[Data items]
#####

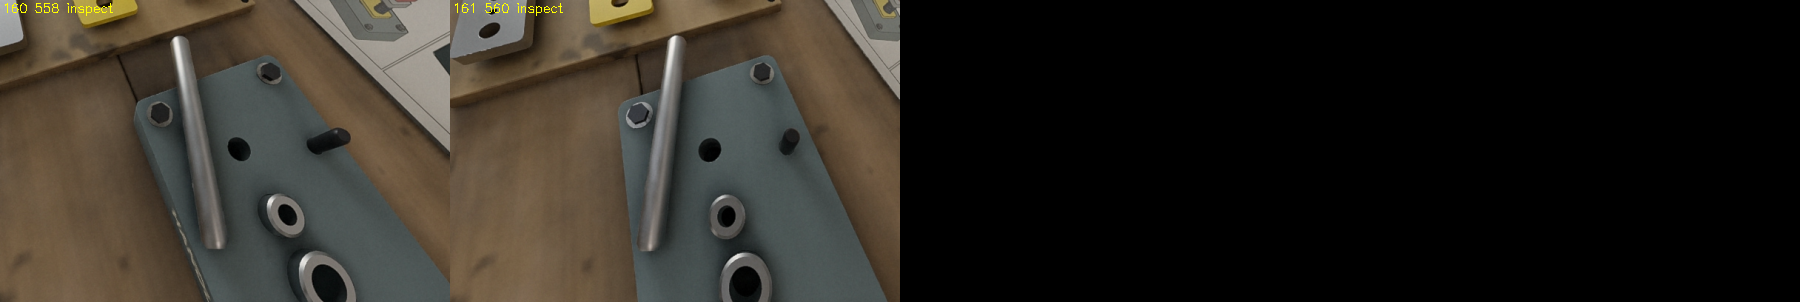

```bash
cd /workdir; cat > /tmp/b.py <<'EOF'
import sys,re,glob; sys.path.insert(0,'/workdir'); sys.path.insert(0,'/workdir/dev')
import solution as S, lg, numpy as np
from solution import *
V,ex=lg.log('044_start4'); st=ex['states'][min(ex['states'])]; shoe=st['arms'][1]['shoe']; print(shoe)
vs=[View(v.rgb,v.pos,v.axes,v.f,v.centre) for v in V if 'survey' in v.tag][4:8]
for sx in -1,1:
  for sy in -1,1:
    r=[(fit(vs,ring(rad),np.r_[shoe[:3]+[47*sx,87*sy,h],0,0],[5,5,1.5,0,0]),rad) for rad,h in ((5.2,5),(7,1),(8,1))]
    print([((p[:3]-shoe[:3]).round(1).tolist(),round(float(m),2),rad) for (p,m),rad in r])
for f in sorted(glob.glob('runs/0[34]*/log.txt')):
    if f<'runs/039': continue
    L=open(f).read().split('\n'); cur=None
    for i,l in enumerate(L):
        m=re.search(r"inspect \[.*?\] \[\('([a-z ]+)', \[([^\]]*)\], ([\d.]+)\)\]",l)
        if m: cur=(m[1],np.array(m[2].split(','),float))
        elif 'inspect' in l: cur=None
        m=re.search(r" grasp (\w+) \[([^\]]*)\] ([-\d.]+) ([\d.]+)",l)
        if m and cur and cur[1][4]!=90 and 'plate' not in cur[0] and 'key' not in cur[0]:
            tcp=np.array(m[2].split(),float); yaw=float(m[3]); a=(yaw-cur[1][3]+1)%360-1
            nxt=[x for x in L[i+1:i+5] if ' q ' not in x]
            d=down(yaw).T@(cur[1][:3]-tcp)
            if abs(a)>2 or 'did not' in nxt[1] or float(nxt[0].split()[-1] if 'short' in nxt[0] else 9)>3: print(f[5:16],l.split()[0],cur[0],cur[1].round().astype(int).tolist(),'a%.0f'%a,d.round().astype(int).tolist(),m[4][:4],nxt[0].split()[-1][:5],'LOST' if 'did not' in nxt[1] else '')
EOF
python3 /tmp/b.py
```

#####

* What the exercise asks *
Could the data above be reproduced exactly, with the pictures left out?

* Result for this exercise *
```bash
cd /workdir; cat > /tmp/b.py <<'EOF'
import sys,re,glob; sys.path.insert(0,'/workdir'); sys.path.insert(0,'/workdir/dev')
import solution as S, lg, numpy as np
from solution import *
V,ex=lg.log('044_start4'); st=ex['states'][min(ex['states'])]; shoe=st['arms'][1]['shoe']; print(shoe)
vs=[View(v.rgb,v.pos,v.axes,v.f,v.centre) for v in V if 'survey' in v.tag][4:8]
for sx in -1,1:
  for sy in -1,1:
    r=[(fit(vs,ring(rad),np.r_[shoe[:3]+[47*sx,87*sy,h],0,0],[5,5,1.5,0,0]),rad) for rad,h in ((5.2,5),(7,1),(8,1))]
    print([((p[:3]-shoe[:3]).round(1).tolist(),round(float(m),2),rad) for (p,m),rad in r])
for f in sorted(glob.glob('runs/0[34]*/log.txt')):
    if f<'runs/039': continue
    L=open(f).read().split('\n'); cur=None
    for i,l in enumerate(L):
        m=re.search(r"inspect \[.*?\] \[\('([a-z ]+)', \[([^\]]*)\], ([\d.]+)\)\]",l)
        if m: cur=(m[1],np.array(m[2].split(','),float))
        elif 'inspect' in l: cur=None
        m=re.search(r" grasp (\w+) \[([^\]]*)\] ([-\d.]+) ([\d.]+)",l)
        if m and cur and cur[1][4]!=90 and 'plate' not in cur[0] and 'key' not in cur[0]:
            tcp=np.array(m[2].split(),float); yaw=float(m[3]); a=(yaw-cur[1][3]+1)%360-1
            nxt=[x for x in L[i+1:i+5] if ' q ' not in x]
            d=down(yaw).T@(cur[1][:3]-tcp)
            if abs(a)>2 or 'did not' in nxt[1] or float(nxt[0].split()[-1] if 'short' in nxt[0] else 9)>3: print(f[5:16],l.split()[0],cur[0],cur[1].round().astype(int).tolist(),'a%.0f'%a,d.round().astype(int).tolist(),m[4][:4],nxt[0].split()[-1][:5],'LOST' if 'did not' in nxt[1] else '')
EOF
python3 /tmp/b.py
```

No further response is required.